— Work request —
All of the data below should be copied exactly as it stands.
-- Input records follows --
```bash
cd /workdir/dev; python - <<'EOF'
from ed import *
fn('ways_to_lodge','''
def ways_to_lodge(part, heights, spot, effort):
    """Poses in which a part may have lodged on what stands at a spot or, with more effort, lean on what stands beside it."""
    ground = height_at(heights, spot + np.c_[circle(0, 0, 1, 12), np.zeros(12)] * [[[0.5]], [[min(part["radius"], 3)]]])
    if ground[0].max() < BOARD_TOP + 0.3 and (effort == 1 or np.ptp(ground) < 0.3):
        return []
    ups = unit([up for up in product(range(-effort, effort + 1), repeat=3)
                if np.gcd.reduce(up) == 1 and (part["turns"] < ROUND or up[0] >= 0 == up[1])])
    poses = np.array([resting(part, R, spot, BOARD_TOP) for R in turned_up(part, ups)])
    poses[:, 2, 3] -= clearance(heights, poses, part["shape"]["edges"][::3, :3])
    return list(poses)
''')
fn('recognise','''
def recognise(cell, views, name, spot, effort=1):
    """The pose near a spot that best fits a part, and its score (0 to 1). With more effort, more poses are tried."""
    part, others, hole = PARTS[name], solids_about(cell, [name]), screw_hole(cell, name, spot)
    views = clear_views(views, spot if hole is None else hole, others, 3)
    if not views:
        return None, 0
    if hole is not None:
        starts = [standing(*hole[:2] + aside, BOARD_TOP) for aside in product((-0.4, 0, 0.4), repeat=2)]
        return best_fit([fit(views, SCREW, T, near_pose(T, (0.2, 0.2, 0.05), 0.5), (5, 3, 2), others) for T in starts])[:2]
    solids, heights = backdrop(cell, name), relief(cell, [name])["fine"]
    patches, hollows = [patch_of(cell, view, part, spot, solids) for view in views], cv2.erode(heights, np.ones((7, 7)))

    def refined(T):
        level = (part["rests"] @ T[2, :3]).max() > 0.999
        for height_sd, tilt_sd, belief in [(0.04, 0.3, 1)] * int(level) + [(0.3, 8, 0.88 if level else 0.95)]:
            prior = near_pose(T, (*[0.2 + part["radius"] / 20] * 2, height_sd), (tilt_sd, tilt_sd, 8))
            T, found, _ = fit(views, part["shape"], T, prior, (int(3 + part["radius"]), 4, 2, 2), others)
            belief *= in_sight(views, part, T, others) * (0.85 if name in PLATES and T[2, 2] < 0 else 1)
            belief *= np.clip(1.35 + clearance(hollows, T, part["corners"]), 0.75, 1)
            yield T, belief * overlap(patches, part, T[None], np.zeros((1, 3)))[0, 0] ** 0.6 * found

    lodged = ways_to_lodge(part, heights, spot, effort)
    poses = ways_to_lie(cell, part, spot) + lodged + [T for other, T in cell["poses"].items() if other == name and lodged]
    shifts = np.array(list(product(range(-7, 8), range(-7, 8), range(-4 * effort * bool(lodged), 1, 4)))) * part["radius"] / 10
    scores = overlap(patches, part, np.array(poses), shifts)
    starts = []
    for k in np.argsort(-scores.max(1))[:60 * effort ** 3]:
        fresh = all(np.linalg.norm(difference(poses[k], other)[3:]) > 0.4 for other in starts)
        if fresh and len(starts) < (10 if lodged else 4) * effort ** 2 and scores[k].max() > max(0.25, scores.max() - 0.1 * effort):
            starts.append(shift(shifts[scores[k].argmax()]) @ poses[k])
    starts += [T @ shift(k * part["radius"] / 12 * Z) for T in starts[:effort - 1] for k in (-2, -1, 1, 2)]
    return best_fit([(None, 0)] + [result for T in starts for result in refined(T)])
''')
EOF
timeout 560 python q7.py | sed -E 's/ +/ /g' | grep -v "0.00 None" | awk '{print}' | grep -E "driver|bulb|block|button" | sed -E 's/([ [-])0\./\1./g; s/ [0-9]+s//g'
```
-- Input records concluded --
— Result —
```bash
cd /workdir/dev; python - <<'EOF'
from ed import *
fn('ways_to_lodge','''
def ways_to_lodge(part, heights, spot, effort):
    """Poses in which a part may have lodged on what stands at a spot or, with more effort, lean on what stands beside it."""
    ground = height_at(heights, spot + np.c_[circle(0, 0, 1, 12), np.zeros(12)] * [[[0.5]], [[min(part["radius"], 3)]]])
    if ground[0].max() < BOARD_TOP + 0.3 and (effort == 1 or np.ptp(ground) < 0.3):
        return []
    ups = unit([up for up in product(range(-effort, effort + 1), repeat=3)
                if np.gcd.reduce(up) == 1 and (part["turns"] < ROUND or up[0] >= 0 == up[1])])
    poses = np.array([resting(part, R, spot, BOARD_TOP) for R in turned_up(part, ups)])
    poses[:, 2, 3] -= clearance(heights, poses, part["shape"]["edges"][::3, :3])
    return list(poses)
''')
fn('recognise','''
def recognise(cell, views, name, spot, effort=1):
    """The pose near a spot that best fits a part, and its score (0 to 1). With more effort, more poses are tried."""
    part, others, hole = PARTS[name], solids_about(cell, [name]), screw_hole(cell, name, spot)
    views = clear_views(views, spot if hole is None else hole, others, 3)
    if not views:
        return None, 0
    if hole is not None:
        starts = [standing(*hole[:2] + aside, BOARD_TOP) for aside in product((-0.4, 0, 0.4), repeat=2)]
        return best_fit([fit(views, SCREW, T, near_pose(T, (0.2, 0.2, 0.05), 0.5), (5, 3, 2), others) for T in starts])[:2]
    solids, heights = backdrop(cell, name), relief(cell, [name])["fine"]
    patches, hollows = [patch_of(cell, view, part, spot, solids) for view in views], cv2.erode(heights, np.ones((7, 7)))

    def refined(T):
        level = (part["rests"] @ T[2, :3]).max() > 0.999
        for height_sd, tilt_sd, belief in [(0.04, 0.3, 1)] * int(level) + [(0.3, 8, 0.88 if level else 0.95)]:
            prior = near_pose(T, (*[0.2 + part["radius"] / 20] * 2, height_sd), (tilt_sd, tilt_sd, 8))
            T, found, _ = fit(views, part["shape"], T, prior, (int(3 + part["radius"]), 4, 2, 2), others)
            belief *= in_sight(views, part, T, others) * (0.85 if name in PLATES and T[2, 2] < 0 else 1)
            belief *= np.clip(1.35 + clearance(hollows, T, part["corners"]), 0.75, 1)
            yield T, belief * overlap(patches, part, T[None], np.zeros((1, 3)))[0, 0] ** 0.6 * found

    lodged = ways_to_lodge(part, heights, spot, effort)
    poses = ways_to_lie(cell, part, spot) + lodged + [T for other, T in cell["poses"].items() if other == name and lodged]
    shifts = np.array(list(product(range(-7, 8), range(-7, 8), range(-4 * effort * bool(lodged), 1, 4)))) * part["radius"] / 10
    scores = overlap(patches, part, np.array(poses), shifts)
    starts = []
    for k in np.argsort(-scores.max(1))[:60 * effort ** 3]:
        fresh = all(np.linalg.norm(difference(poses[k], other)[3:]) > 0.4 for other in starts)
        if fresh and len(starts) < (10 if lodged else 4) * effort ** 2 and scores[k].max() > max(0.25, scores.max() - 0.1 * effort):
            starts.append(shift(shifts[scores[k].argmax()]) @ poses[k])
    starts += [T @ shift(k * part["radius"] / 12 * Z) for T in starts[:effort - 1] for k in (-2, -1, 1, 2)]
    return best_fit([(None, 0)] + [result for T in starts for result in refined(T)])
''')
EOF
timeout 560 python q7.py | sed -E 's/ +/ /g' | grep -v "0.00 None" | awk '{print}' | grep -E "driver|bulb|block|button" | sed -E 's/([ [-])0\./\1./g; s/ [0-9]+s//g'
```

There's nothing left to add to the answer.